In the inner ear we found otic vesicle size is controlled by hydraulic feedback between fluid pressure and flux into the lumen (Mosaliganti et al., 2019) to achieve bilateral symmetry despite initial left-right variation (Green et al., 2017). Fluid pressure is relieved through pressure relief valves in which holes in the epithelium are made through partial removal of adherens junction and the holes covered with lamellae that burst open under pressure (Swinburne et al., 2018). The force that bends the epithelia to form the semicircular canals is generated by local extracellular fluid pressure that is shaped by filopodial tethers (Munjal et al., 2020).

The Digital Fish

Our aspirational goal is the creation of a “Digital Fish”—a computational re-creation of the first day of zebrafish development in which the single-cell egg transforms to a fully patterned vertebrate body.

This“constructivist” approach to understanding the design principles of multicellular systems has three main parts:

  1. Upload real zebrafish development to create a Digital Fish that captures cell states across the first 24hrs of life using single cell sequencing and imaging
  2. Create a suite of models that mechanistically links cell states across time to create a Computable Fish by simulating gene regulatory networks, cell-cell signaling, and cellular mechanics
  3. Test and abstract the key principles at work to create a generalizable Recipe Book of Design Principles of Biological Form.

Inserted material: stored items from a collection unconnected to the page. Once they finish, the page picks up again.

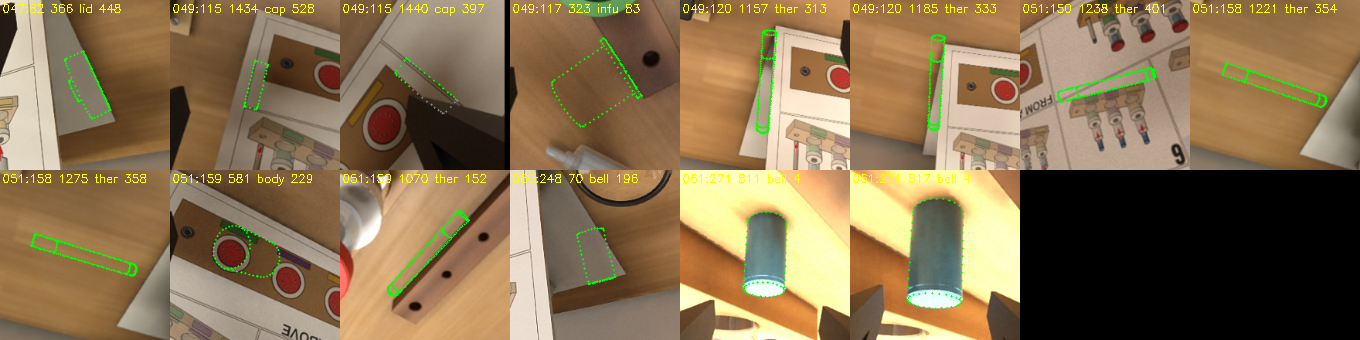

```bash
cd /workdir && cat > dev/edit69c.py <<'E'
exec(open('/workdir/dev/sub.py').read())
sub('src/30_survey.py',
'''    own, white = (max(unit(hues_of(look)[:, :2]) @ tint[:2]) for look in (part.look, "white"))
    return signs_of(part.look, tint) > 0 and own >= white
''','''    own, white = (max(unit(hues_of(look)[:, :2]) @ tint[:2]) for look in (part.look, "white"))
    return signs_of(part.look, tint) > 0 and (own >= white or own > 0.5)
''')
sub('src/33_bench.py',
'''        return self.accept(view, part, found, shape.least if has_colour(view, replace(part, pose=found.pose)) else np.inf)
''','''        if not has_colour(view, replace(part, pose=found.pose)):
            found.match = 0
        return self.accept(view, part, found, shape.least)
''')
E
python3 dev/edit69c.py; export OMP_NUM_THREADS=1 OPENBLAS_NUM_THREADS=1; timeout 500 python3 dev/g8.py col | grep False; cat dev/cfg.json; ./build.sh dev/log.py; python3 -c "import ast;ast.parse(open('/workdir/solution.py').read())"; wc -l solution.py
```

This constructivist approach is embodied in the original meaning of Richard Feynman’s quote “What I cannot create, I do not understand”? by which he meant that if we really understand a process, we should be able to re-derive that process. Our goal is to test the sufficiency of our understanding of the key processes of development by being able to recapitulate the the creation of zebrafish embryo in silico. We anticipate many failures along the way where our preconceptions about key mechanisms are insufficient, but these failures will point out gaps in our knowledge that we can then fill.